If you don't know what that means, then you don't have to worry about
it. Just be glad you don't have it that bad and enjoy your life the best
that you can and I will try to do the same.
 
Just so you all don't think I am a lier about having BP1 and bordering on genius and
insanity, I am giving you this LINK to my piano compositions and all of my art to enjoy for free.

Angel
aka
pdguy
 
pdguy;587614 said:
Just so you all don't think I am a lier about having BP1 and bordering on genius and
insanity, I am giving you this LINK to my piano compositions and all of my art to enjoy for free.

Angel
aka
pdguy


Amazing talent my brother! DLD is a bit of a pianist as well, check his link out DLD.
 
LIGHTNING;587612 said:
I think everyone has some degree of bi-polarism.

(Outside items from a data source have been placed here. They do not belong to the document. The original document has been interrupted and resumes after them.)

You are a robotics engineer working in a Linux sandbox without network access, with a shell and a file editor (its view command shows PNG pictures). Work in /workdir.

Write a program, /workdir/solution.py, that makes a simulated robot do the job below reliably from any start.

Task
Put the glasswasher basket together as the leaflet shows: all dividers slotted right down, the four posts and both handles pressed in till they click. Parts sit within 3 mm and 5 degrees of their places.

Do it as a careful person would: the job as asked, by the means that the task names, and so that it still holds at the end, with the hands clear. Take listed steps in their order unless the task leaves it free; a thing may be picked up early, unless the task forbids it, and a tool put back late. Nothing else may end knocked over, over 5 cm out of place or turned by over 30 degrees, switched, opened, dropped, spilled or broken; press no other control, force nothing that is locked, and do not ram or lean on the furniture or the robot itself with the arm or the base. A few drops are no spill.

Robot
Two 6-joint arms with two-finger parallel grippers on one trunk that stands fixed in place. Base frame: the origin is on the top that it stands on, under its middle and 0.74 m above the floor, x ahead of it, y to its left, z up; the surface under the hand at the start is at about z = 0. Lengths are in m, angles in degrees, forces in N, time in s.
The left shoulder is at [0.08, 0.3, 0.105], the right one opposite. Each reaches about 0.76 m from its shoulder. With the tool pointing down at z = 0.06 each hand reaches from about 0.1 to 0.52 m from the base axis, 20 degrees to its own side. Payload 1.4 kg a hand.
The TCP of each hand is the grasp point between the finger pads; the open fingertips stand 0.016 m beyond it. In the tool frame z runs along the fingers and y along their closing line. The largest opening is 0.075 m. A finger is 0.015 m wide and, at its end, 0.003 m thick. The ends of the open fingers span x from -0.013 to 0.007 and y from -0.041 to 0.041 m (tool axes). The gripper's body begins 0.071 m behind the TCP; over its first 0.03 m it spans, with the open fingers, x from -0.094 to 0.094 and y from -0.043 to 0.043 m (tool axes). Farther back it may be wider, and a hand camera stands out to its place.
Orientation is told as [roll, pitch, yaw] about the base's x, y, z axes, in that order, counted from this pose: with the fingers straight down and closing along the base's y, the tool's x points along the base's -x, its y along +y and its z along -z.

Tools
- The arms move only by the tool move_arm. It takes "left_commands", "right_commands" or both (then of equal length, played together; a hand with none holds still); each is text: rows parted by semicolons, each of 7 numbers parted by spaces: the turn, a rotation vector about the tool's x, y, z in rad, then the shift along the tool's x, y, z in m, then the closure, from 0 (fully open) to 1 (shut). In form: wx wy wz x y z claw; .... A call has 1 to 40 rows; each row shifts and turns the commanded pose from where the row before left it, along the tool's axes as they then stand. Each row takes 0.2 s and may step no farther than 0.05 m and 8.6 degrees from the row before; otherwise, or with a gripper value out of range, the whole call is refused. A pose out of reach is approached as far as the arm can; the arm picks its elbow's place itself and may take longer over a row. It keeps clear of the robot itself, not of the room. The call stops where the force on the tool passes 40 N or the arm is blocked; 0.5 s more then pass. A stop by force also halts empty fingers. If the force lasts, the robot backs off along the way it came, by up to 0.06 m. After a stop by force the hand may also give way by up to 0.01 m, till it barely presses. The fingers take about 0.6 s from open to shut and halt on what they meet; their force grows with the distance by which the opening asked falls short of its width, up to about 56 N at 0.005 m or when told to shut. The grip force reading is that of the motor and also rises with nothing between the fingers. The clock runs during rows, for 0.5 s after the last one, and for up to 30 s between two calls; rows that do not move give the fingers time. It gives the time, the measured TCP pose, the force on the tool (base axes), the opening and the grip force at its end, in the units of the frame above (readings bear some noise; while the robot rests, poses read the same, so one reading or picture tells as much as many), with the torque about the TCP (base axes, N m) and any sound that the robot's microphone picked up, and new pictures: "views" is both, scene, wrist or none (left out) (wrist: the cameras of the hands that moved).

I disagree, that is what that pharmacy corporations want us to believe so they can sell their
drugs to people who don't even need em! And most doctors are in bed with them.
 
pdguy;587614 said:
Just so you all don't think I am a lier about having BP1 and bordering on genius and
insanity, I am giving you this LINK to my piano compositions and all of my art to enjoy for free.

Angel
aka
pdguy

Link please sir?
 
pdguy;587618 said:
I disagree, that is what that pharmacy corporations want us to believe so they can sell their
drugs to people who don't even need em! And most doctors are in bed with them.

Bi-polar is only a pharmaceutical way to say "inspired to depression"

These doctors will never understand the mind of one who has such vast understandings and wisdom, it scares them and they medicate out of fear.